When the words finally do come out, they surprise me as much as they surprise her.
"I'm in love with you."
Her lips come to part once more, but she says nothing. Still, she holds on with that gravitational gaze, peering directly into me, trying to make sense of it all. Never have I wanted so badly to be able to read her, to know what she's thinking. She's just so opaque, an unconscious SeeD trained to never show her hand, her expression little more than a blank sheet.
I am freaking out. Am I a complete fucking idiot? What if I've just made a huge mistake? God, the thought of losing her comes rushing back, as unbearable as it was only months before, this crushing weight, pressing hard against my chest until I think I hear my ribs crack.
I feel bare in front of her. Here I am at twenty-nine, still at least half a mess, years spent hanging onto rope, wondering if I'm about to go tumbling down into the black once more. Will I survive another fall? I'm already broken in so many ways; there are a myriad of old wounds that never healed right. I wrap my arms around my stomach as if I've already smashed down onto the concrete floor. My insides are falling out, guts spilling away. I try desperately to hold them in place.
More buzzing. It sounds so distant. I have just enough conscious thought left to tell it's a call. The phone thrums against the coffee table, five rings before it stops. I try to ignore it, but immediately, it starts up again. I wonder if she'll pick it up. She doesn't move. She just continues to stare at me.
Five more rings, a pause, and then again. Fuck. Fuck! I tear my eyes away from Quistis and immediately realize the offending phone is mine. And it's Rinoa. Rinoa? I answer.
"Hey," I say.
"Squall! Why didn't you pick up?" Her voice is shaking. There's loud crying in the background, the sound of road noise. "I need you. It's Harper."
That gets my attention. "What's wrong?"
"She fell and she…" she says. "...oh god." There's a shrill yell of "mommy" from the backseat. I can tell Rinoa's only moments from tears, herself. "It's okay baby, do your best not to worry, alright? It's going to be okay."

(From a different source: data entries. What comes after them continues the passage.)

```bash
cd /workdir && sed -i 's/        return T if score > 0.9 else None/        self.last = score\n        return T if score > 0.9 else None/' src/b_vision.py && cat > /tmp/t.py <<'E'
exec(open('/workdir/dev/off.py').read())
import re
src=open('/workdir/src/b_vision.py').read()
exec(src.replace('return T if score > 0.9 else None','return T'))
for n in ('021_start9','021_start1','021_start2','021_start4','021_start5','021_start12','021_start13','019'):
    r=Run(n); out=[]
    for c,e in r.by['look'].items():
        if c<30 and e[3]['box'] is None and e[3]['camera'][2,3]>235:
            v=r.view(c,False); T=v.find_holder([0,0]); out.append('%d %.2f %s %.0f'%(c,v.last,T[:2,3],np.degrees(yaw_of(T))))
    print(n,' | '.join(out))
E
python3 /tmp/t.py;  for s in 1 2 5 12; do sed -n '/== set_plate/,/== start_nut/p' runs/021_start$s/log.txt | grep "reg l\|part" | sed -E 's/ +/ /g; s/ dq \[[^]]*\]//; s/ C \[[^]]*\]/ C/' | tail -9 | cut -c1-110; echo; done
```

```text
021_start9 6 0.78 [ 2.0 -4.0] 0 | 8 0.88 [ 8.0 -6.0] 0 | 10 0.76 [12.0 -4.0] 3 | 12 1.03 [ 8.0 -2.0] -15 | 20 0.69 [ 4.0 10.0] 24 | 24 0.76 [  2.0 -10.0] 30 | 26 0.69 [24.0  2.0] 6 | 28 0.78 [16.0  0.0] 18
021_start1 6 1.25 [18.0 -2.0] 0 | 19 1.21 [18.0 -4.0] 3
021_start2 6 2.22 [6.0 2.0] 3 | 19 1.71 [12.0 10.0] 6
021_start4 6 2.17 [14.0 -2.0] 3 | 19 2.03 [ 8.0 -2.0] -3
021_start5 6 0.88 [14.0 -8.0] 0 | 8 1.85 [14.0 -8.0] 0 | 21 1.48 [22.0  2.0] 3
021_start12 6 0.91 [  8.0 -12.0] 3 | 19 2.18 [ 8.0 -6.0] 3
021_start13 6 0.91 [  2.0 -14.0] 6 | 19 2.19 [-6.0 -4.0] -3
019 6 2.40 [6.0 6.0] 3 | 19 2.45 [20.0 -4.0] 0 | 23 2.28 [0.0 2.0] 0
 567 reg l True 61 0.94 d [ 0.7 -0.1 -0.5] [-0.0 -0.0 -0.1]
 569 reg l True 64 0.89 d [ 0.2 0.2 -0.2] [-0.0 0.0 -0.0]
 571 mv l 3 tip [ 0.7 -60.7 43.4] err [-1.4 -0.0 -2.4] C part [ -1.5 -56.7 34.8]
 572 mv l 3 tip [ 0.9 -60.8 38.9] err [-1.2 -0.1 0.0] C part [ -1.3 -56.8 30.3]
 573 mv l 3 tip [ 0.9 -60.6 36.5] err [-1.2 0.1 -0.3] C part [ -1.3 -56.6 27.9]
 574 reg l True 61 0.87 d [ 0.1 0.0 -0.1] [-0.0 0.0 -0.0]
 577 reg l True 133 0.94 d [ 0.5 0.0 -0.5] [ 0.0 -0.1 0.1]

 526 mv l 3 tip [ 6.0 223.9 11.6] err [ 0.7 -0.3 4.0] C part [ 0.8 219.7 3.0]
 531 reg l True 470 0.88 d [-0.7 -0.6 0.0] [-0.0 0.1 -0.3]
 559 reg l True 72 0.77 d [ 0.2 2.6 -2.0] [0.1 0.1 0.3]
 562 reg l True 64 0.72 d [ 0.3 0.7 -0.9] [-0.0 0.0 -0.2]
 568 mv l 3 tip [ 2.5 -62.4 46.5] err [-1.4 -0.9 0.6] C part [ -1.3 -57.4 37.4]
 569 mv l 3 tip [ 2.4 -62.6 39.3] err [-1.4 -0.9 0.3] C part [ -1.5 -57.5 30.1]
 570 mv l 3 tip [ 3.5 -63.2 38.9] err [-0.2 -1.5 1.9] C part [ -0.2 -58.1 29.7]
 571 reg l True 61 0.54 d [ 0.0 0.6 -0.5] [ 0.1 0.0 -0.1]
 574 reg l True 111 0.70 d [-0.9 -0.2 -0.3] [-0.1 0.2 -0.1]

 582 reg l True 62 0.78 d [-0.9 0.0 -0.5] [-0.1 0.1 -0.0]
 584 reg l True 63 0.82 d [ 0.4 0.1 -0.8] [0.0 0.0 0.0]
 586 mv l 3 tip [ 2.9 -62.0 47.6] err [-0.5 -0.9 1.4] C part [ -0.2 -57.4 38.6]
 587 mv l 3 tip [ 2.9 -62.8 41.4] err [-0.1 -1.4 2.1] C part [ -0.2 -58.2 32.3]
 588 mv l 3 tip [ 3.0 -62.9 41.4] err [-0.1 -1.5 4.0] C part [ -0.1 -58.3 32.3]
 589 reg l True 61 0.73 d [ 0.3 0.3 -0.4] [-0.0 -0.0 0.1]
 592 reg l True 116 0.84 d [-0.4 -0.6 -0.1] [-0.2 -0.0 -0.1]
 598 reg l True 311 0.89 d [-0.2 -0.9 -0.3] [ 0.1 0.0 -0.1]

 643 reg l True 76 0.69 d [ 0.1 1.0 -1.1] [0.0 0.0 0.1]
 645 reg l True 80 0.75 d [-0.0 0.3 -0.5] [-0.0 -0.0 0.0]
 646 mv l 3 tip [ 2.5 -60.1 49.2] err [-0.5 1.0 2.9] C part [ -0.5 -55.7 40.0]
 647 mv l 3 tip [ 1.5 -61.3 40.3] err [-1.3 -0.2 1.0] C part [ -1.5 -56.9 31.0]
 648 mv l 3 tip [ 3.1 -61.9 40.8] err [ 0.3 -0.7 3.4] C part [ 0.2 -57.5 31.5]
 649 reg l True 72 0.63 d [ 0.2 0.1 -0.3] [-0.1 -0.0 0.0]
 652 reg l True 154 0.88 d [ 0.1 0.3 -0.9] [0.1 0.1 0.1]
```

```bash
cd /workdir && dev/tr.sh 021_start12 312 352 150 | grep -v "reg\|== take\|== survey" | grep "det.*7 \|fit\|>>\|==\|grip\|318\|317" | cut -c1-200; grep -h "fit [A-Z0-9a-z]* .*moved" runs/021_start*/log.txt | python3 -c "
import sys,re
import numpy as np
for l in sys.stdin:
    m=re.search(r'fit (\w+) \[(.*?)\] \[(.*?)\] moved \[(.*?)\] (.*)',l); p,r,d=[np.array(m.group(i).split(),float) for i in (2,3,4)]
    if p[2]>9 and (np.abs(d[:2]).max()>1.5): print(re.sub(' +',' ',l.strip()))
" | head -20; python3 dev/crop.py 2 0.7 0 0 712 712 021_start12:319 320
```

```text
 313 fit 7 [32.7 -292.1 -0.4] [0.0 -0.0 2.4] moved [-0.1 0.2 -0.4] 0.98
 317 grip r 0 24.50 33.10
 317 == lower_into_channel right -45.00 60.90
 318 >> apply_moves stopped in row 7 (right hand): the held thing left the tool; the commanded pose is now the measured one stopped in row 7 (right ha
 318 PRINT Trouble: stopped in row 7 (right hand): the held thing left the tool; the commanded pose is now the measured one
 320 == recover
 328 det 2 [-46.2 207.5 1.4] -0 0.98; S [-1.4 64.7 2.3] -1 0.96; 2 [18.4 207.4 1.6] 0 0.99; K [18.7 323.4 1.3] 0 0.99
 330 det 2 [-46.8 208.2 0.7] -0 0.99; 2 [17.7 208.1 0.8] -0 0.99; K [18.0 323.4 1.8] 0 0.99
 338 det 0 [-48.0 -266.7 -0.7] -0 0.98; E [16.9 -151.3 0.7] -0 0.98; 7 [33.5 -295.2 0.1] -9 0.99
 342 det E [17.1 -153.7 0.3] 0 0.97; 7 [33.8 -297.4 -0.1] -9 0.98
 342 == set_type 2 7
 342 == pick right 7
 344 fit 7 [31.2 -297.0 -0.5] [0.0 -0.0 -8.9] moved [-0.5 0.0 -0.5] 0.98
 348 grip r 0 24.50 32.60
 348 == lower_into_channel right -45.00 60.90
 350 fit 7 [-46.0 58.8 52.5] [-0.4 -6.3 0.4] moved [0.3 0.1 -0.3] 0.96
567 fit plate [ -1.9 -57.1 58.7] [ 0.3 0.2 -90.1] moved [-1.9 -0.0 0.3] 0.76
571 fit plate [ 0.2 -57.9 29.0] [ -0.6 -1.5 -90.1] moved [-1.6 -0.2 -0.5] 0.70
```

I try not to go into a full-blown panic, but my anxiety was already pinned from my fresh confession to Quistis, and now this—hearing Harper's cries, her screams, and listening to Rinoa as she barely holds herself together—has me in a tailspin. Quistis' own expression has become far less opaque; there's fear there now, fear she's drawn from the worry I have written all over my face.
Her hand finds mine once more. I hold it tight.
"Rinoa, what's going on?"
"I'm taking Harper to the hospital. Meet me at Deling General," she says, "and please hurry."